Wer letztlich dem nachgelagerten Heer der „Beratenden Mitglieder ohne Stimmrecht“ angehört, bleibt bislang nebulös und ließ sich im Rathaus auf Anfrage angesichts der aktuellen Urlaubslage auch nicht klären. Hier will die Verwaltung nach eigenem Bekunden noch Kontakt zu den Parteien aufnehmen.
Eines steht jedoch bereits fest: Im Hagener Integrationsrat war der Bürgerpark am Hengsteysee, dessen Entstehen bereits vor drei Jahren im Rat beschlossen wurde, bis heute noch kein Diskussionsthema. „Das ist wirklich traurig“, meint Sinan Akbaba, der in dem Gremium die Wählervereinigung „Türkische Gemeinde Hagen“ vertritt. „Unser Gremium wird von der Politik oft links liegen gelassen, dabei sollten die Migranten bei solchen Entscheidungen auf jeden Fall dabei sein. Diese Bevölkerungsgruppe spielt eine große Rolle in dieser Stadt.“
Entsprechend hat Akbaba, der auch die Ratsgruppe des Hagener Aktivisten-Kreises (HAK) vertritt, für die nächste Sitzung des Integrationsrates bereits einen Beschlussentwurf auf den Weg gebracht, nachträglich einen Vertreter dieses Kreises in der Seepark-Jury zu platzieren: „Mit Blick auf die Teilhabe von Menschen mit Einwanderungsgeschichte und angesichts der Tatsache einer Migrationsquote von fast 45 Prozent in unserer Stadt ist es dringend geboten, einen Sachpreisrichter mit Stimmrecht aus dem Integrationsrat zu berufen“, erinnert er daran, dass der Rat sich die Partizipation von Migranten ausdrücklich zur Aufgabe gemacht habe.

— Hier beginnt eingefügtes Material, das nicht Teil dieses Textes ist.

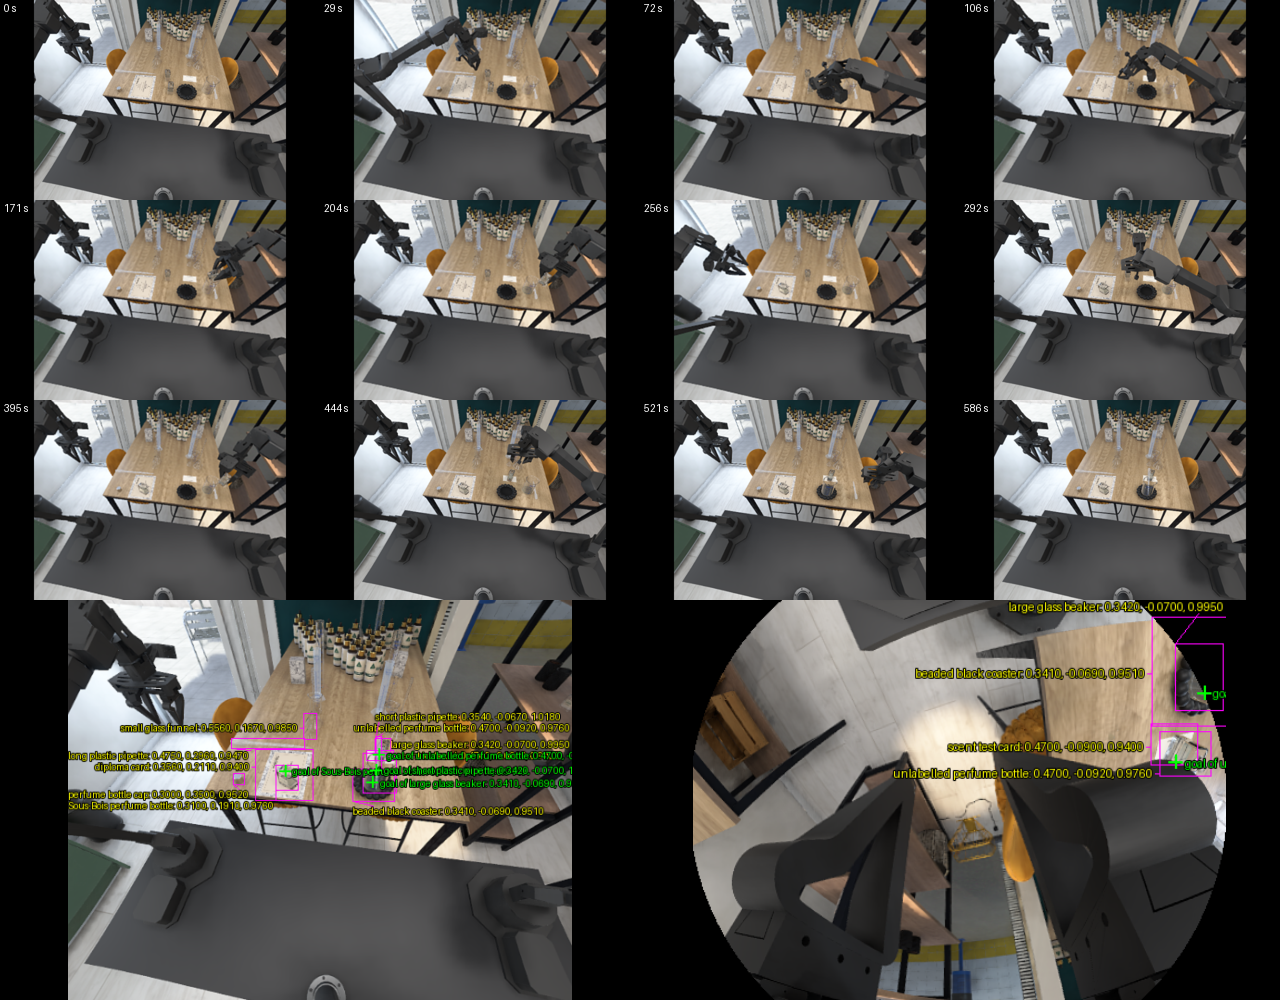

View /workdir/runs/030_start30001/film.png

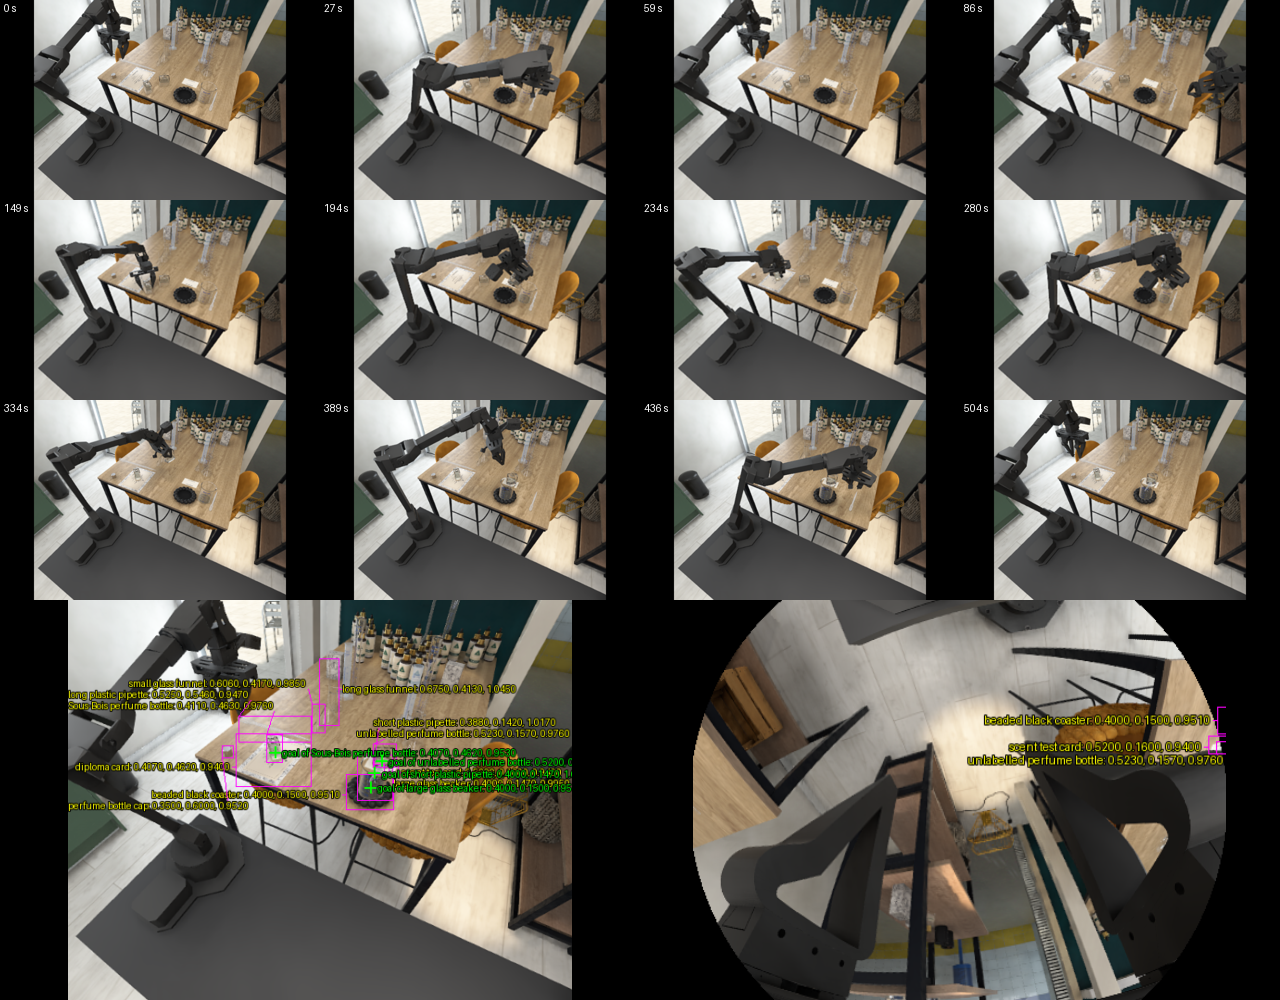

Ähnlich argumentiert Kirsten Pinkvoss, Vorsitzende des Hagener Frauenbeirates, die ebenfalls fordert, die Jury-Zusammenstellung zu überdenken, hier paritätisch zu besetzen und die Hagener Frauen mit Stimmrecht zu versehen: „Diversität und Inklusion sind wichtige Faktoren für den Erfolg von Vorhaben, darunter fällt auch die gesetzlich festgelegte Frauenquote von 40 Prozent“, erinnert Pinkvoss.
Die Stadt Hagen habe dies auch als „Qualitätskriterium“ in ihren Gleichstellungsplan aufgenommen: „Das gilt insbesondere auch für Gremienbesetzung, denn vielfältig zusammengesetzte Gremien, die die Bevölkerungsstruktur widerspiegeln, sind ein demokratiepolitisch wichtiges Signal und sichern umsetzbare Ergebnisse.“
Hinzu komme, dass Gremien, die aus Personen mit vielfältigen demografischen Merkmalen zusammengesetzt sind, vielfältige Erfahrungen, Perspektiven und Kompetenzen bündelten, was wiederum zu größerer Kreativität, Flexibilität und Innovationskraft führe. „Daher ist die Zusammensetzung der Seepark-Jury so nicht zu akzeptieren“, stellt die Frauenbeiratsvorsitzende fest.
Keine Thema in Jugendgremien
Und die lokale Jugend, die absehbar am längsten von der Neugestaltung des Seeufers profitieren soll? Von den Jugendorganisationen der Hagener Ratsfraktionen (Jusos, Junge Union, Grüne Jugend und Julis) sind schon seit Monaten keine politischen Statements mehr überliefert – egal zu welchem Themengebiet.
Dafür hat sich im Mai vergangenen Jahres immerhin ein neuer Jugendrat formiert, der sich als Hauptaufgabe, so verlautbarte zuletzt die Stadt, die Umsetzung von Ideen und das Mitbestimmen in Hagen auf die Fahnen geschrieben habe. Mit dem Thema Seepark, so die zuständige Fachgebietsleiterin Hannah Scharlau, habe man sich allerdings bis heute noch gar nicht beschäftigt.